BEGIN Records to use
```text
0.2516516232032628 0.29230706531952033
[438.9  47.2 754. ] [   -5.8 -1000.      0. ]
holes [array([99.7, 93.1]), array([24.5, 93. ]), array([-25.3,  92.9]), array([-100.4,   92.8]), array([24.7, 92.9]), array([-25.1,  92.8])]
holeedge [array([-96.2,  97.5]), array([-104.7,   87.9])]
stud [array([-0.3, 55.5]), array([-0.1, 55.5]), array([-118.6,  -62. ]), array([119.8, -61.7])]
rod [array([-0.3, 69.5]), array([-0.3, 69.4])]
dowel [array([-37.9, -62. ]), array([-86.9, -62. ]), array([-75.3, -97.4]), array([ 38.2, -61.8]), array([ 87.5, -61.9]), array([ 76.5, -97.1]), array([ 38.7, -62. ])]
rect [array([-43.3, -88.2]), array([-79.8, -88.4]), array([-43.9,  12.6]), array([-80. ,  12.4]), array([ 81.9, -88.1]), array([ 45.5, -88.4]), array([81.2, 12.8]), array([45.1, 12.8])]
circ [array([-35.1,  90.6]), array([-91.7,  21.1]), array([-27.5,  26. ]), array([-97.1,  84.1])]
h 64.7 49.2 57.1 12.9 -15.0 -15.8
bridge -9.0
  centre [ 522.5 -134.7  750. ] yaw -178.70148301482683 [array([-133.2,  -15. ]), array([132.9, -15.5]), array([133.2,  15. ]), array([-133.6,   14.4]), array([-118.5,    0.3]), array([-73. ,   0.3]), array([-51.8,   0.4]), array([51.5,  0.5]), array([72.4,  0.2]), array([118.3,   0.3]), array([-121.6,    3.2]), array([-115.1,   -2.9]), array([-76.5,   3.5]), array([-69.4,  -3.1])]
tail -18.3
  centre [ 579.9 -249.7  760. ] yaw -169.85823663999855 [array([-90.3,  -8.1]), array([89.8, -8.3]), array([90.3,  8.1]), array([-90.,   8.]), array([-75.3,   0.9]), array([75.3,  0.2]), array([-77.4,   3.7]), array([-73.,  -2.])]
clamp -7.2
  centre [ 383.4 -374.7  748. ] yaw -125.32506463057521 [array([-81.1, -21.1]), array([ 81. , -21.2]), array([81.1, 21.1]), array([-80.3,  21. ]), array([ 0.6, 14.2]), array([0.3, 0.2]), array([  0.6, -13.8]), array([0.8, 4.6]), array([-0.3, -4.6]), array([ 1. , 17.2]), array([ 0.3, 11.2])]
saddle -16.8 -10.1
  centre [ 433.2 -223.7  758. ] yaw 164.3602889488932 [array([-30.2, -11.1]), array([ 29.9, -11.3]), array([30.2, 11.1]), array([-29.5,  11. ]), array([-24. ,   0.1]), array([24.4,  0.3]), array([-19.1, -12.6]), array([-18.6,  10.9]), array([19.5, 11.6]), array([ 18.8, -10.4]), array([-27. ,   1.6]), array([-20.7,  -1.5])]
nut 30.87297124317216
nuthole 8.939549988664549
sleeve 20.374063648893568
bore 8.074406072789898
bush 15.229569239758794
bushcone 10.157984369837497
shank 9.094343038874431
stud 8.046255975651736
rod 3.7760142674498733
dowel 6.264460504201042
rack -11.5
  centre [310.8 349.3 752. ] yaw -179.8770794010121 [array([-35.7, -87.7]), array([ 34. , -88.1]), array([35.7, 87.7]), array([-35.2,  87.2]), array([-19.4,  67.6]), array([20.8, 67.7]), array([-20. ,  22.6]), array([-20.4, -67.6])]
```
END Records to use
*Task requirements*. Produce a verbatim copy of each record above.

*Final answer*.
```text
0.2516516232032628 0.29230706531952033
[438.9  47.2 754. ] [   -5.8 -1000.      0. ]
holes [array([99.7, 93.1]), array([24.5, 93. ]), array([-25.3,  92.9]), array([-100.4,   92.8]), array([24.7, 92.9]), array([-25.1,  92.8])]
holeedge [array([-96.2,  97.5]), array([-104.7,   87.9])]
stud [array([-0.3, 55.5]), array([-0.1, 55.5]), array([-118.6,  -62. ]), array([119.8, -61.7])]
rod [array([-0.3, 69.5]), array([-0.3, 69.4])]
dowel [array([-37.9, -62. ]), array([-86.9, -62. ]), array([-75.3, -97.4]), array([ 38.2, -61.8]), array([ 87.5, -61.9]), array([ 76.5, -97.1]), array([ 38.7, -62. ])]
rect [array([-43.3, -88.2]), array([-79.8, -88.4]), array([-43.9,  12.6]), array([-80. ,  12.4]), array([ 81.9, -88.1]), array([ 45.5, -88.4]), array([81.2, 12.8]), array([45.1, 12.8])]
circ [array([-35.1,  90.6]), array([-91.7,  21.1]), array([-27.5,  26. ]), array([-97.1,  84.1])]
h 64.7 49.2 57.1 12.9 -15.0 -15.8
bridge -9.0
  centre [ 522.5 -134.7  750. ] yaw -178.70148301482683 [array([-133.2,  -15. ]), array([132.9, -15.5]), array([133.2,  15. ]), array([-133.6,   14.4]), array([-118.5,    0.3]), array([-73. ,   0.3]), array([-51.8,   0.4]), array([51.5,  0.5]), array([72.4,  0.2]), array([118.3,   0.3]), array([-121.6,    3.2]), array([-115.1,   -2.9]), array([-76.5,   3.5]), array([-69.4,  -3.1])]
tail -18.3
  centre [ 579.9 -249.7  760. ] yaw -169.85823663999855 [array([-90.3,  -8.1]), array([89.8, -8.3]), array([90.3,  8.1]), array([-90.,   8.]), array([-75.3,   0.9]), array([75.3,  0.2]), array([-77.4,   3.7]), array([-73.,  -2.])]
clamp -7.2
  centre [ 383.4 -374.7  748. ] yaw -125.32506463057521 [array([-81.1, -21.1]), array([ 81. , -21.2]), array([81.1, 21.1]), array([-80.3,  21. ]), array([ 0.6, 14.2]), array([0.3, 0.2]), array([  0.6, -13.8]), array([0.8, 4.6]), array([-0.3, -4.6]), array([ 1. , 17.2]), array([ 0.3, 11.2])]
saddle -16.8 -10.1
  centre [ 433.2 -223.7  758. ] yaw 164.3602889488932 [array([-30.2, -11.1]), array([ 29.9, -11.3]), array([30.2, 11.1]), array([-29.5,  11. ]), array([-24. ,   0.1]), array([24.4,  0.3]), array([-19.1, -12.6]), array([-18.6,  10.9]), array([19.5, 11.6]), array([ 18.8, -10.4]), array([-27. ,   1.6]), array([-20.7,  -1.5])]
nut 30.87297124317216
nuthole 8.939549988664549
sleeve 20.374063648893568
bore 8.074406072789898
bush 15.229569239758794
bushcone 10.157984369837497
shank 9.094343038874431
stud 8.046255975651736
rod 3.7760142674498733
dowel 6.264460504201042
rack -11.5
  centre [310.8 349.3 752. ] yaw -179.8770794010121 [array([-35.7, -87.7]), array([ 34. , -88.1]), array([35.7, 87.7]), array([-35.2,  87.2]), array([-19.4,  67.6]), array([20.8, 67.7]), array([-20. ,  22.6]), array([-20.4, -67.6])]
```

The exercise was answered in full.